Once the graft is in place and the screws holding the bone blocks at each end are also seated, there is nothing left to do except thoroughly irrigate out the joint to be sure that all the tiny pieces of tissue which might have escaped into the joint during all the tissue shaving, trimming, and drilling are flushed out. The sutures used to pull the graft and tension it are simply cut off and pulled out. Then the small holes into the joint where the arthroscope and instruments (usually there are 2) are sutured beneath the skin, and the bone "shavings" collected during the large hole drilling process are carefully packed into the defects in the patella where the original graft was harvested (this helps stimulate new bone formation during healing). Then the skin incision is carefully re-approximated with sutures buried under the skin surface to minimize scarring. Usually 1 or 2 small drains are placed, one in the joint itself, and another just beneath the skin to help collect any excessive bleeding over the first 24 hours. These drains are removed in the office. Finally, before waking the patient up to go to the Recovery Room, a measured dose of long acting local anesthetic (Marcaine) which should last about 6-8 hours is injected into the joint and around all of the tissue that was previously cut, manipulated, or sutured. This is also part of the Pain Management Protocol and makes a huge difference in pain on awakening in the Recovery Room. It's another small detail that makes a big difference.
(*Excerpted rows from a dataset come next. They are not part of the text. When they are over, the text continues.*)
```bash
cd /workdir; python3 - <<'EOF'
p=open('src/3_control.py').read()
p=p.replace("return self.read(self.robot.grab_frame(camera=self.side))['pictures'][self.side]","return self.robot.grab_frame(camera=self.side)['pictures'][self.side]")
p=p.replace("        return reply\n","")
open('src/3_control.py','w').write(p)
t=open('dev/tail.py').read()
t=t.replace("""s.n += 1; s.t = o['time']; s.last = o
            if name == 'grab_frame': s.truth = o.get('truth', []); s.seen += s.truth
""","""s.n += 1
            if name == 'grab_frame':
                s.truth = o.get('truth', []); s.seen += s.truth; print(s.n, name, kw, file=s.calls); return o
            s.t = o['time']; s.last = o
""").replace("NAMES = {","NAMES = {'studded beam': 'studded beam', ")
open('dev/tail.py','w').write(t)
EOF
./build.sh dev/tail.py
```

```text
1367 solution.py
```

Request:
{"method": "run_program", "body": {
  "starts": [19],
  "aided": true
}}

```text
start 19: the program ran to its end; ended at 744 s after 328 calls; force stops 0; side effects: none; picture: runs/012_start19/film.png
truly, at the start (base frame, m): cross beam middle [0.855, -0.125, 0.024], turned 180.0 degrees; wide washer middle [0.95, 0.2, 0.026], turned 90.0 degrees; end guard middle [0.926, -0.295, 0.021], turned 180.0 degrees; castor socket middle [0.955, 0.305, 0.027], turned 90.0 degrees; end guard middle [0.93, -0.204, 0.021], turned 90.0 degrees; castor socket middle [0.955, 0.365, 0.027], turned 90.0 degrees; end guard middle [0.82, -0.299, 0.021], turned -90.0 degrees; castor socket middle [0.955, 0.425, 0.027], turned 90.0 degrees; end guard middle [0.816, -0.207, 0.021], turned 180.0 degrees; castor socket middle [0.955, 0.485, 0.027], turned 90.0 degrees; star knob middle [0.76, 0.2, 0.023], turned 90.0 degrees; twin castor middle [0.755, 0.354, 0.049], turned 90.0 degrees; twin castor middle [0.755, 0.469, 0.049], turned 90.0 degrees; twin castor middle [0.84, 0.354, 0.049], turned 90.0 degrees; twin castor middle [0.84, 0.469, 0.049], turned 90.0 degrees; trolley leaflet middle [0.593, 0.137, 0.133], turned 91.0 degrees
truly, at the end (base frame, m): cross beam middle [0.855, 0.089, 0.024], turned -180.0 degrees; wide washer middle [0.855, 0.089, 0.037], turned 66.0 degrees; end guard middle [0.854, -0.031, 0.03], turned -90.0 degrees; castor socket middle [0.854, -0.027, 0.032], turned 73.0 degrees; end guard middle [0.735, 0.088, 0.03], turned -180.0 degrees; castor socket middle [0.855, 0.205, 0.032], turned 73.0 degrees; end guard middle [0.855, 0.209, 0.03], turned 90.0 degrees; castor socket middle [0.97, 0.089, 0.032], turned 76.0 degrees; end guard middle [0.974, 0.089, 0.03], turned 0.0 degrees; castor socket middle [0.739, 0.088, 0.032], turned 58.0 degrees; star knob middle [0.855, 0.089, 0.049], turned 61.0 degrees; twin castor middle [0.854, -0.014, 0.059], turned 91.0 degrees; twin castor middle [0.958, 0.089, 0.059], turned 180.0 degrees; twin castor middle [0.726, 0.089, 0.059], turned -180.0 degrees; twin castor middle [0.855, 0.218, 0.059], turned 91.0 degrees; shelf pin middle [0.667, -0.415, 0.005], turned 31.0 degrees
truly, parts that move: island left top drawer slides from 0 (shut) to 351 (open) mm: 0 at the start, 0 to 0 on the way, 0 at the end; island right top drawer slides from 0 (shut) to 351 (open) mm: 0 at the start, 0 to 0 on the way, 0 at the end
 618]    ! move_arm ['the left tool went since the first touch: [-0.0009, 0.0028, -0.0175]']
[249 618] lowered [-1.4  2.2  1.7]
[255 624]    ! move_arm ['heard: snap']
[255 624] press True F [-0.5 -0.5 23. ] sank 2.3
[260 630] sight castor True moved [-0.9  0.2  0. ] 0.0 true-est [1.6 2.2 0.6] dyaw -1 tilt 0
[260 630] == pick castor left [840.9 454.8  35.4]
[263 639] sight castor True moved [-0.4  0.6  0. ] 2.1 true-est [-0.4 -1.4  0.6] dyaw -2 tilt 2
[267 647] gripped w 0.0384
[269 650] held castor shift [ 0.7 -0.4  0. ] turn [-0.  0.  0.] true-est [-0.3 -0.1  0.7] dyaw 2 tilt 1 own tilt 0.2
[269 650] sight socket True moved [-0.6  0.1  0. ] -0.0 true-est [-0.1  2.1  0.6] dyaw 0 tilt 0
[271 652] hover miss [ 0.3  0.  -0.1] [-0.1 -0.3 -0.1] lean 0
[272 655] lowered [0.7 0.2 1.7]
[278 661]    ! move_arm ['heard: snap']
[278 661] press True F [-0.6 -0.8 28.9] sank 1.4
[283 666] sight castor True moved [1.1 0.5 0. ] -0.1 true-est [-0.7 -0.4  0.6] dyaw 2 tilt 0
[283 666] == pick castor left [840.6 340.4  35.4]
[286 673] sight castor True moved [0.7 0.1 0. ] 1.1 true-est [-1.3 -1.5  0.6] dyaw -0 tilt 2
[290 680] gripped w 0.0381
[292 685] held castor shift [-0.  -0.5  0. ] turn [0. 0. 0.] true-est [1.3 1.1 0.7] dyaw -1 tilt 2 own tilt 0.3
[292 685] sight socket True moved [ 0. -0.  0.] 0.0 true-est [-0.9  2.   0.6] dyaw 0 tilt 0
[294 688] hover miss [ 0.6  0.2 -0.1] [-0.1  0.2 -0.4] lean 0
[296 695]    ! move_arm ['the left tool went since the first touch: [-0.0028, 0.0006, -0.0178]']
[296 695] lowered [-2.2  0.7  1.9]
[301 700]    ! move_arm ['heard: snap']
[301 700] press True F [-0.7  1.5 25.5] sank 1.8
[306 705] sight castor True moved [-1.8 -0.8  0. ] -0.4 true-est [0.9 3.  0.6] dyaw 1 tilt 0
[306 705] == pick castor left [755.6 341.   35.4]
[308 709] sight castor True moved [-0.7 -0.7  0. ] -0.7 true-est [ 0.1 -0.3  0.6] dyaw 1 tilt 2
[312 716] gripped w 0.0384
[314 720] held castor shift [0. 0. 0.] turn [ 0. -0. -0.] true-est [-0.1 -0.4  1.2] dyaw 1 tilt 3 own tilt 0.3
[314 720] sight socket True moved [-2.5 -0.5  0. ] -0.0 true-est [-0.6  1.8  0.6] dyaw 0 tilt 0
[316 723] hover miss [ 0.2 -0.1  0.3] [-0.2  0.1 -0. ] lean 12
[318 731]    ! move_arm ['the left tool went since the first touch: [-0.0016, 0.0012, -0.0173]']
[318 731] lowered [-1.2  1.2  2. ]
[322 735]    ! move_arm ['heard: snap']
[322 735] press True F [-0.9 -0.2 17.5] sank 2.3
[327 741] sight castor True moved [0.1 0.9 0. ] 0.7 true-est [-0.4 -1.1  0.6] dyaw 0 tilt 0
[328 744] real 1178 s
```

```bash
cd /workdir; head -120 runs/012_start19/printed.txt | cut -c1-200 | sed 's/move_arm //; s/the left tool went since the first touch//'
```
The knee is wrapped with sterile dressings, the drains are connected to a spring activated suction collection container (that can be emptied by the patient if necessary during the time the drains are in place), and a unique cold and compression Cryo/Cuff® is placed around the knee to help reduce bleeding and swelling. A removable knee immobilizer goes over that to help stabilize the knee and leg, making walking and moving about out of bed easier.

Recovery Room

Usually, it takes about 90-120 minutes in the Recovery Room for an average patient to recover enough to be able to sit up, eat some light food, use the bathroom (with crutches), and feel ready to go home. The basic pain protocol medications mentioned in the beginning are started, and can be supplemented with some IV narcotic analgesic if it is necessary. Also, IV medications to combat nausea and vomiting can be added as necessary. Usually, after approximately 4 – 5 hours of total time in the Outpatient Surgery Center the patient is able to go home.

The first night

Using the 3 oral pain medications – Tylenol, an anti-inflammatory, and oxycodone – most patients are quite comfortable and sleeping through the night is the rule, not the exception. The Pain Management Protocol also calls for taking a low dose of amitriptyline (Elavil) 25 mg. for the first 2 nights after surgery (and the night before surgery as well). This helps decrease any tendency towards nausea, and in our studies reduced nausea by as much as 30-50%.

The next day and beyond

Typically the day after surgery is statistically a little more uncomfortable than the day of surgery according to our studies in more than 300 patients. Still the 3 analgesic medications are very effective when used in combination. During the first follow-up visit which occurs on the first day post-op, the dressing is changed and the drains are removed. The rehab program officially begins immediately after surgery with patients walking with crutches and contracting the thigh muscles and attempting to lift the leg independently.

By one week post op, most patients are able to walk quite easily with crutches, can lift their leg without assistance from a position lying on their back, and by the end of the second week post-op can walk without crutches and without any need for the leg immobilizer.